Study of Antibody Responses After a Dose of Tetravalent Meningococcal Diphtheria Conjugate Vaccine in Children

• Immunogenicity: To provide information concerning the immune response of a tetravalent meningococcal diphtheria conjugate vaccine. [ Time Frame: 28 days post vaccination ] [ Designated as safety issue: No ]
• Safety: To provide information concerning the safety after administration of a tetravalent meningococcal diphtheria conjugate vaccine. [ Time Frame: 28 days post-vaccination ] [ Designated as safety issue: Yes ]

The study investigated safety profile and the antibody responses to an experimental tetravalent meningococcal diphtheria conjugate vaccine (Menactra®) in children who have received a monovalent meningococcal C conjugate vaccine at least one year previously.

Primary objective:

To describe and compare the SBA antibody response for serogroup C in participants receiving Menactra® to the serogroup C antibody response in a control group of participants receiving a licensed HIB conjugate vaccine 28 days following vaccination.

• Meningitis
• Meningococcemia

• Biological: Meningococcal Polysaccharide Diphtheria Toxoid Conjugate
  0.5 mL, Intramuscular
  Other Name: Menactra®
• Biological: Haemophilus Influenzae Type b (Hib) vaccine
  0.5 mL, Intramuscular
  Other Name: Hiberix®

• Experimental: Menactra® Vaccine Group
  Participants receiving the tetravalent (A, C, Y, and W 135) meningococcal diphtheria toxoid conjugate vaccine
  Intervention: Biological: Meningococcal Polysaccharide Diphtheria Toxoid Conjugate
• Active Comparator: Hiberix® Vaccine Group
  Participants receiving Haemophilus Influenzae Type b (Hib) vaccine
  Intervention: Biological: Haemophilus Influenzae Type b (Hib) vaccine

Inclusion Criteria :

• Participant is healthy, as determined by medical history and physical examination.
• Participant is 2 years to < 5 years of age at the time of vaccination.
• At least one year from primary vaccination with a monovalent meningococcal C conjugate vaccine has elapsed.
• Parent/Guardian has signed an Ethics Committee-approved informed consent form.
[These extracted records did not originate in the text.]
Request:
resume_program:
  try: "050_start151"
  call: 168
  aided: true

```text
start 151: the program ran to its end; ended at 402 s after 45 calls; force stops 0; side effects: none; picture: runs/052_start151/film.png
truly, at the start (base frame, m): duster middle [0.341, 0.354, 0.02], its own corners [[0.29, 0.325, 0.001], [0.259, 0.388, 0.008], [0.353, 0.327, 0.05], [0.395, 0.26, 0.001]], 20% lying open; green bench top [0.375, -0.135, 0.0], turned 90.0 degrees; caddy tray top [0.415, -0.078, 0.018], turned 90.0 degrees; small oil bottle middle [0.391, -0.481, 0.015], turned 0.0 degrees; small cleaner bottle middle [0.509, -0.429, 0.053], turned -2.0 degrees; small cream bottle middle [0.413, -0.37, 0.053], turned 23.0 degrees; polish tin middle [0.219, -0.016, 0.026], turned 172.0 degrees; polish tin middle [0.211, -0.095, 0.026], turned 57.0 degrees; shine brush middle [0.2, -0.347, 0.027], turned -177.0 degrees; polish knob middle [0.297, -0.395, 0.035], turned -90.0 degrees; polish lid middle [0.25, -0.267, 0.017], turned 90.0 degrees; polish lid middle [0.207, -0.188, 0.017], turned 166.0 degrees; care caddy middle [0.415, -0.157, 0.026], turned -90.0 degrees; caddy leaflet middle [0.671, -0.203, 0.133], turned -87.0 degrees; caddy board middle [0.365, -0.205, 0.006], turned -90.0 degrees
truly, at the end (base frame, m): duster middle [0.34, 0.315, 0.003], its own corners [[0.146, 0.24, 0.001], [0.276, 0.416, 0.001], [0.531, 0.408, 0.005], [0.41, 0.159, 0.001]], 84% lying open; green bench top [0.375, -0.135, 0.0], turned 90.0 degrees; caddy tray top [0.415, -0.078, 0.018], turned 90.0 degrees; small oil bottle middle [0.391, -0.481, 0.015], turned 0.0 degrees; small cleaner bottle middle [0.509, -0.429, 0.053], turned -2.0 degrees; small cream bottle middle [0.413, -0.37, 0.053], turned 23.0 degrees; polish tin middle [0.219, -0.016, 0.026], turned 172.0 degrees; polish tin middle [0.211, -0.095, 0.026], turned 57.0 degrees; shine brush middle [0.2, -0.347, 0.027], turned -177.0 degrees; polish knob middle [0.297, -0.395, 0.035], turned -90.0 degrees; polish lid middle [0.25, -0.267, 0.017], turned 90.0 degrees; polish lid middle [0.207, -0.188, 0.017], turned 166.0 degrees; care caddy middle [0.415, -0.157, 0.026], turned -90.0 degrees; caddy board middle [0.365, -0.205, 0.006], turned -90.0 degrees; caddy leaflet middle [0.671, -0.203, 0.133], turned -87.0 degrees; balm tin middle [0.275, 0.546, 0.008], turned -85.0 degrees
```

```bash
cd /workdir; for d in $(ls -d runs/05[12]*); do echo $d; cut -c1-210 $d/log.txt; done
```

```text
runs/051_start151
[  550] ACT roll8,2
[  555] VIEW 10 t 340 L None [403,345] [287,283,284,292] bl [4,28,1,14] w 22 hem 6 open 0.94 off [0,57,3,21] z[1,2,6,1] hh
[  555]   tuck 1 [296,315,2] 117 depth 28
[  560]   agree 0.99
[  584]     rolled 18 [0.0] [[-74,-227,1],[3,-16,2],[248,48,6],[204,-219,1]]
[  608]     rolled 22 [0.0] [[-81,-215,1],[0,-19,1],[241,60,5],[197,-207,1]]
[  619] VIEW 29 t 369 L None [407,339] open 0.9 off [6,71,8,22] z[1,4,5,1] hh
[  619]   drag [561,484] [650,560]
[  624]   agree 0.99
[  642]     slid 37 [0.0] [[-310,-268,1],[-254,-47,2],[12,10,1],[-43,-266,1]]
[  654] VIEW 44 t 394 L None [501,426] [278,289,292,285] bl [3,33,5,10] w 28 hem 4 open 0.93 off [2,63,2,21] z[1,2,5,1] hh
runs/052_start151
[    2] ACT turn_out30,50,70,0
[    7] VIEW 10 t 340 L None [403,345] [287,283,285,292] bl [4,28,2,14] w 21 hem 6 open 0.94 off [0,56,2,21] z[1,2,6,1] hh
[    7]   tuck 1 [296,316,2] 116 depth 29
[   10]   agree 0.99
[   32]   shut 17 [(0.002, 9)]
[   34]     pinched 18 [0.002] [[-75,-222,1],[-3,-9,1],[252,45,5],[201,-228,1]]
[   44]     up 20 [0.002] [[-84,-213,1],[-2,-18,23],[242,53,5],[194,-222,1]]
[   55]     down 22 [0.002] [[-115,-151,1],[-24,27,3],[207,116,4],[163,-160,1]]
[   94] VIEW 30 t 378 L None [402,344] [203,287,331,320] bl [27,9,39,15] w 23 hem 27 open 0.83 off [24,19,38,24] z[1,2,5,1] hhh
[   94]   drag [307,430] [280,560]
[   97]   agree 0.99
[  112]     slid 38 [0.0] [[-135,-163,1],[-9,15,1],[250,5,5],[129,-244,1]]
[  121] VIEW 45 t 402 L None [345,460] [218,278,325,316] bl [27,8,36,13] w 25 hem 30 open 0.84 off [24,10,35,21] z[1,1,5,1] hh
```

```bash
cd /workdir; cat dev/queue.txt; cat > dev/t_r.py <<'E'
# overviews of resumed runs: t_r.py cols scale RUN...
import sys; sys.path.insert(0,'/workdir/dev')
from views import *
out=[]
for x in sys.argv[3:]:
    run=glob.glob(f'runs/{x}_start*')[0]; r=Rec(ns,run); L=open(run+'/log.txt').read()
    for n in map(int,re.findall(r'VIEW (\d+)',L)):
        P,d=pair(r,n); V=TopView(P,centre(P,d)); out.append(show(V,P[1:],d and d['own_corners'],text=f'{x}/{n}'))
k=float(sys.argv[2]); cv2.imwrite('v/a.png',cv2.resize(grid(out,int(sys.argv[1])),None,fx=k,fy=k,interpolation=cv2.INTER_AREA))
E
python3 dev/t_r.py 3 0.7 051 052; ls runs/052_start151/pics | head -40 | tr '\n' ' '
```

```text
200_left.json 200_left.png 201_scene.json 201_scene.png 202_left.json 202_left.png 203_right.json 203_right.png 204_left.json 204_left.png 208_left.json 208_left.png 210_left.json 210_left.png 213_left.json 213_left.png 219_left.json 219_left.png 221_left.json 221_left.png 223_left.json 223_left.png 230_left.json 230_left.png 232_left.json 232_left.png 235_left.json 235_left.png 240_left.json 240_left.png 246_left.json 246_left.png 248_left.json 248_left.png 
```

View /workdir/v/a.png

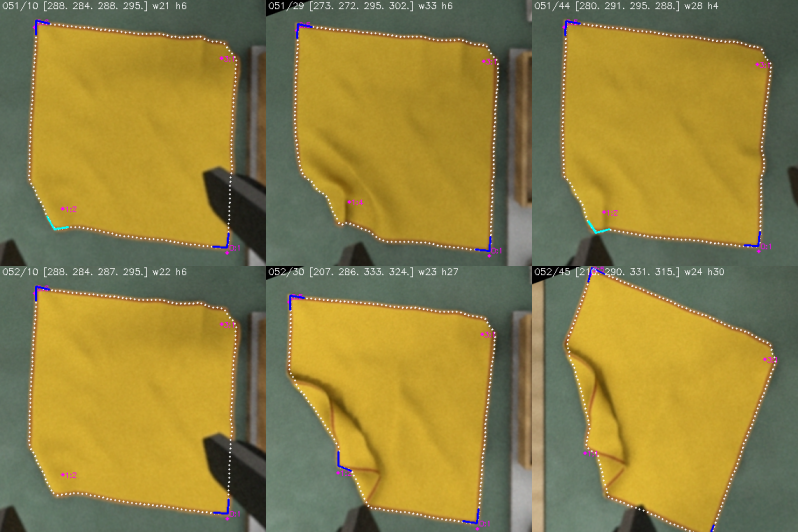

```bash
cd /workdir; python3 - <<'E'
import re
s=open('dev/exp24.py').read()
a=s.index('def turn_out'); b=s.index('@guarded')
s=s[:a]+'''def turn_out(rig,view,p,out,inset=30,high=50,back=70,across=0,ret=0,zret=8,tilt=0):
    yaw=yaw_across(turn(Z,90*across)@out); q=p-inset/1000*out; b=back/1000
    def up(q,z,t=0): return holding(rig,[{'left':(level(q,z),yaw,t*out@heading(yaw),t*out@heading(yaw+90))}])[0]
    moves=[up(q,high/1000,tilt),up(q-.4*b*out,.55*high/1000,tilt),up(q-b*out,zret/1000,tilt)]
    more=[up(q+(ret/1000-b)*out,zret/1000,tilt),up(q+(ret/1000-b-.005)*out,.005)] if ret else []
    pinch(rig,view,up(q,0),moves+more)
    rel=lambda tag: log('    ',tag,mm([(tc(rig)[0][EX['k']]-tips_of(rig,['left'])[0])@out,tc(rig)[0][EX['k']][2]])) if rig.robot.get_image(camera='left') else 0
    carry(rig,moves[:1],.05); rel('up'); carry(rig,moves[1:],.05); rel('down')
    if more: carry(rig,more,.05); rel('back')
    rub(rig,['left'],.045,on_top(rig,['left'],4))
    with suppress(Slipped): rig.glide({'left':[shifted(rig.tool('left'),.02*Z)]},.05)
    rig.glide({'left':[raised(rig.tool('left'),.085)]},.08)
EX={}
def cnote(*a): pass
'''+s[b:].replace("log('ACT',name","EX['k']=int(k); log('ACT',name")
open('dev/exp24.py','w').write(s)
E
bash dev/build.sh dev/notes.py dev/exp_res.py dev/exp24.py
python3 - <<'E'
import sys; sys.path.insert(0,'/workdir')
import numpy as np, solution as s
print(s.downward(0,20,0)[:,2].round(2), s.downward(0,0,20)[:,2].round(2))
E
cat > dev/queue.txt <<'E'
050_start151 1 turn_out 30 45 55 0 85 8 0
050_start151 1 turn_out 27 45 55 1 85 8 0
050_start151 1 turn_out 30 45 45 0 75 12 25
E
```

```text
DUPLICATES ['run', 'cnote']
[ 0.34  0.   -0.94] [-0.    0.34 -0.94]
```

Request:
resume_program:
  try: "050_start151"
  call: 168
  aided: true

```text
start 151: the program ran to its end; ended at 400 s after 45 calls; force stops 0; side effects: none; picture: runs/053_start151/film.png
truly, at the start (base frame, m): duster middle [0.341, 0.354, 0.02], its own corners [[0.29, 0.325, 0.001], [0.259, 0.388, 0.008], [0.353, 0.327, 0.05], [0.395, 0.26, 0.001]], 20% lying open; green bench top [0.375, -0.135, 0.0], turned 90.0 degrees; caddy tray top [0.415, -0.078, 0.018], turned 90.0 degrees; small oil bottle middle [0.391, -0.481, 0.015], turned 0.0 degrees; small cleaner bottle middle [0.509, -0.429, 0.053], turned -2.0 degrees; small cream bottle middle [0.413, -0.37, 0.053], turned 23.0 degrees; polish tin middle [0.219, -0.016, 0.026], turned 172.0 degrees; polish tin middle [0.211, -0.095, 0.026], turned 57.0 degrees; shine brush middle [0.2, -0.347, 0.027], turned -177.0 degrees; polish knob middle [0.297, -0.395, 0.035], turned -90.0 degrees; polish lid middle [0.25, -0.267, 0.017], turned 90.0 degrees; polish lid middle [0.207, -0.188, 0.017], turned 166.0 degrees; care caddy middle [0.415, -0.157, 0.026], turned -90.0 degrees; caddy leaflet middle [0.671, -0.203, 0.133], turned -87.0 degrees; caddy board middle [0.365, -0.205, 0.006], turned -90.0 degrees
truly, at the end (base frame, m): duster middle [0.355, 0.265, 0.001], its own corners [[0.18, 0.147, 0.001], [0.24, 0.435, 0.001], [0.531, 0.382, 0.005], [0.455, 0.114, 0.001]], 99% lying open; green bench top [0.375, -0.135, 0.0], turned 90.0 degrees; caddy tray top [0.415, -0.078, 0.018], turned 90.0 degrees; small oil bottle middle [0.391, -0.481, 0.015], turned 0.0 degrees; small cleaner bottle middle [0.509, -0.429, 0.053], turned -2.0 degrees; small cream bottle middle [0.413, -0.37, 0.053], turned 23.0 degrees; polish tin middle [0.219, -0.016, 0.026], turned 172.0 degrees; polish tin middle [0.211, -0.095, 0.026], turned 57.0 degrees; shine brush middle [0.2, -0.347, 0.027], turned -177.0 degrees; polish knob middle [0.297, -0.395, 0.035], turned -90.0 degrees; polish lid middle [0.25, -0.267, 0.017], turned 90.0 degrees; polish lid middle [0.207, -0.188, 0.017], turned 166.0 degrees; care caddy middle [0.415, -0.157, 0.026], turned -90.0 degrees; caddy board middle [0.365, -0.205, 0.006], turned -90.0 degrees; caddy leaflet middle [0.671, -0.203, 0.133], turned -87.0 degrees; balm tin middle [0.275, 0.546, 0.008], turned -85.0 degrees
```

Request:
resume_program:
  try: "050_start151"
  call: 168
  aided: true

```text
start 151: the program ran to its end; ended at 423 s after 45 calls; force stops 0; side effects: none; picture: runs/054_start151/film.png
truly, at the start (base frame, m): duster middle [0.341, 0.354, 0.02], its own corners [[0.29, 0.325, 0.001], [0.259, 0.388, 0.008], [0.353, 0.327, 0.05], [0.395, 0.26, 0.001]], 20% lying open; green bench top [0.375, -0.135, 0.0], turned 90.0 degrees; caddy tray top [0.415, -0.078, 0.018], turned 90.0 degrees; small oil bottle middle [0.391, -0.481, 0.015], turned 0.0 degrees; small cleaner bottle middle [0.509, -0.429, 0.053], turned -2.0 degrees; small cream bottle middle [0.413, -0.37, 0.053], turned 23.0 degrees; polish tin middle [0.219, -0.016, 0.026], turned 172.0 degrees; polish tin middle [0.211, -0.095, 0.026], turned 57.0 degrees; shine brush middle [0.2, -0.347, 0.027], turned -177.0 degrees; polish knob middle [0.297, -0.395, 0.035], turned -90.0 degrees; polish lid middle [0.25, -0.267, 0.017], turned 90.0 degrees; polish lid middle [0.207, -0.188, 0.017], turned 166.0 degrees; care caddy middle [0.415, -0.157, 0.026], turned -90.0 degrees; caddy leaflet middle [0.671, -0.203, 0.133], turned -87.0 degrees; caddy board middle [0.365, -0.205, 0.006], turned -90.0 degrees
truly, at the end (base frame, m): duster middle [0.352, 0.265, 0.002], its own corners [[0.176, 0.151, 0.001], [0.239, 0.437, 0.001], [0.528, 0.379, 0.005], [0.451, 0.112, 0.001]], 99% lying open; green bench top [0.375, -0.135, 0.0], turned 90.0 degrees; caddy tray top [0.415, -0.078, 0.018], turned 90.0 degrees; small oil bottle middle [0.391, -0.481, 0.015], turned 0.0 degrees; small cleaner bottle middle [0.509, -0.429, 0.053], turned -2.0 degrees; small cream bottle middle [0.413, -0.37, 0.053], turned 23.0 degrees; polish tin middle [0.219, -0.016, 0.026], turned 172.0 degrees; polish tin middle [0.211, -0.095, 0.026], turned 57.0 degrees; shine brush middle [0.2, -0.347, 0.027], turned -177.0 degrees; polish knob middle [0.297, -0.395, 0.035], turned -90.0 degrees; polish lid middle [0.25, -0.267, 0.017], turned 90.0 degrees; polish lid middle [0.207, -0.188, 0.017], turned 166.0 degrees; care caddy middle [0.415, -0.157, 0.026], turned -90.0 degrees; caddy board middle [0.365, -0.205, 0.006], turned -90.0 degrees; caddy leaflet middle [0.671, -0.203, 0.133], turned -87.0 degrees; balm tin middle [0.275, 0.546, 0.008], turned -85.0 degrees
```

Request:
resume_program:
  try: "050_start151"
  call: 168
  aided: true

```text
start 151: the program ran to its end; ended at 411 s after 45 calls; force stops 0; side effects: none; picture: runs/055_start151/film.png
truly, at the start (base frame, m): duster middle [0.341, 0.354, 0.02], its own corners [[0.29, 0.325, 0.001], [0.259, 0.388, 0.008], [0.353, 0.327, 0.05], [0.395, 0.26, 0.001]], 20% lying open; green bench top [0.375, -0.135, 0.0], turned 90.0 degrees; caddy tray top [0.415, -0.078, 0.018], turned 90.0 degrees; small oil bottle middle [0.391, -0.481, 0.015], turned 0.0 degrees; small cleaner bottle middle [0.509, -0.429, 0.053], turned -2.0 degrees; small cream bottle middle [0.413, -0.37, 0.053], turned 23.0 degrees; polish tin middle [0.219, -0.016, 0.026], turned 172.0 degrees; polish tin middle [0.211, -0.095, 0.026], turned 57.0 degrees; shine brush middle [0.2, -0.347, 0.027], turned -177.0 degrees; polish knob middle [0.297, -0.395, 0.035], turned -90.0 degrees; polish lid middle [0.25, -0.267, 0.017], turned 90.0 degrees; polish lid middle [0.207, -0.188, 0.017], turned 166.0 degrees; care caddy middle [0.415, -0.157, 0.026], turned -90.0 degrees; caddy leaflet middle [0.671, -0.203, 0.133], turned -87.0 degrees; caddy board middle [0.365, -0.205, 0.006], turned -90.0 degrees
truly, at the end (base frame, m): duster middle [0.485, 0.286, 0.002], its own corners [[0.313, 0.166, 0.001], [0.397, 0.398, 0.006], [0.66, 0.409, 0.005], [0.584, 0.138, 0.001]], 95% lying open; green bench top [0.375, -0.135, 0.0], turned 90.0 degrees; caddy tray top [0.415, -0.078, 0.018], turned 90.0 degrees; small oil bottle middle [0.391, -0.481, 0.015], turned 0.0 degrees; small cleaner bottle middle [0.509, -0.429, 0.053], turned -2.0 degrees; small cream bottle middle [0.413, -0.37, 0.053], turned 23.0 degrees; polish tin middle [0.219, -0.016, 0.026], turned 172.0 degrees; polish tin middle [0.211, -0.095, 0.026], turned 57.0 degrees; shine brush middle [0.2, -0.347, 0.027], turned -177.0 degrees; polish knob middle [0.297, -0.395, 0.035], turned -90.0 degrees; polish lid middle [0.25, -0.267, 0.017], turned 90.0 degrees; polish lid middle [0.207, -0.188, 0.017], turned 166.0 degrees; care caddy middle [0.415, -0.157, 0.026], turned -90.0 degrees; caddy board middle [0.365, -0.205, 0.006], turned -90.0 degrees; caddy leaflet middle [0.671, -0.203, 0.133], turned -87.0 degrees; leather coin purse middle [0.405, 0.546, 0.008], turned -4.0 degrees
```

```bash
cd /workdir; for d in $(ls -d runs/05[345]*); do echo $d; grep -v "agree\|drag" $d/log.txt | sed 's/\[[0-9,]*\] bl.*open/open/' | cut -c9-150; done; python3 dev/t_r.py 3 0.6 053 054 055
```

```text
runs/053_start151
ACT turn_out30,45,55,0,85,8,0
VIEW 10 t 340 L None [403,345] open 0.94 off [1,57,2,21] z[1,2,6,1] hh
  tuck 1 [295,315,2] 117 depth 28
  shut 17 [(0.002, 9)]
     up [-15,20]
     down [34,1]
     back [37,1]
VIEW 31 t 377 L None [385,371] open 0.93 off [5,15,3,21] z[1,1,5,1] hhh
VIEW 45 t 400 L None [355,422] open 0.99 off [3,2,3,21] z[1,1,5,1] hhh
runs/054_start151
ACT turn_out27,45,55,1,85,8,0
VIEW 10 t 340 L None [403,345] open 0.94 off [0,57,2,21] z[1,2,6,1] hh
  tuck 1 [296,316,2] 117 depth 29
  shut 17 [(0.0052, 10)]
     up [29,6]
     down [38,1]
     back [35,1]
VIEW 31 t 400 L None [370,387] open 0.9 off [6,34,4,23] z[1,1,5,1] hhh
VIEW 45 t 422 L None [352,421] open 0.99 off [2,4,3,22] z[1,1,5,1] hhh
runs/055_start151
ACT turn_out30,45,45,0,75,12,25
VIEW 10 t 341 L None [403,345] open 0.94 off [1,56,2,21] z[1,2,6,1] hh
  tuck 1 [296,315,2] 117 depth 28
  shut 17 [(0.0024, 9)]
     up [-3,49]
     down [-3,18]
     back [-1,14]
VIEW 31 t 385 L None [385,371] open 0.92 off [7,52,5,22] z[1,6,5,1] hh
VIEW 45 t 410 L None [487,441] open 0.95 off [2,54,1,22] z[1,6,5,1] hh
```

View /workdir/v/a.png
A culturally appropriate translation will be used for non-English speaking participants where required.

Exclusion Criteria :

• Serious chronic disease (i.e. cardiac, renal, neurologic, metabolic, rheumatologic, etc.)
• Known or suspected impairment of immunologic function
• Acute medical illness with or without fever within the last 72 hours or an axillary temperature ≥ 37.5ºC at the time of inclusion
• History of documented invasive meningococcal disease
• Administration of immune globulin, other blood products within the last three months, injected or oral corticosteroids or other immunomodulatory therapy within six weeks of the study vaccine. Individuals on a tapering dose schedule of oral steroids lasting < 7 days may be included in the trial as long as they have not received more than one course within the last two weeks prior to enrolment
• Antibiotic therapy within the 72 hours prior to vaccination or 72 hours prior to drawing any blood sample
• Received any vaccine in the 28-day period prior to enrolment, or scheduled to receive any vaccine during enrolment in the trial
• Received a meningococcal C conjugate vaccine within one year prior to enrolment
• Suspected or known hypersensitivity to any of the vaccine components
• Unavailable for the entire study period or unable to attend the scheduled visits or to comply with the study procedures
• Enrolled in another clinical trial
• Any condition, which, in the opinion of the investigator, would pose a health risk to the participant or interfere with the evaluation of the vaccine.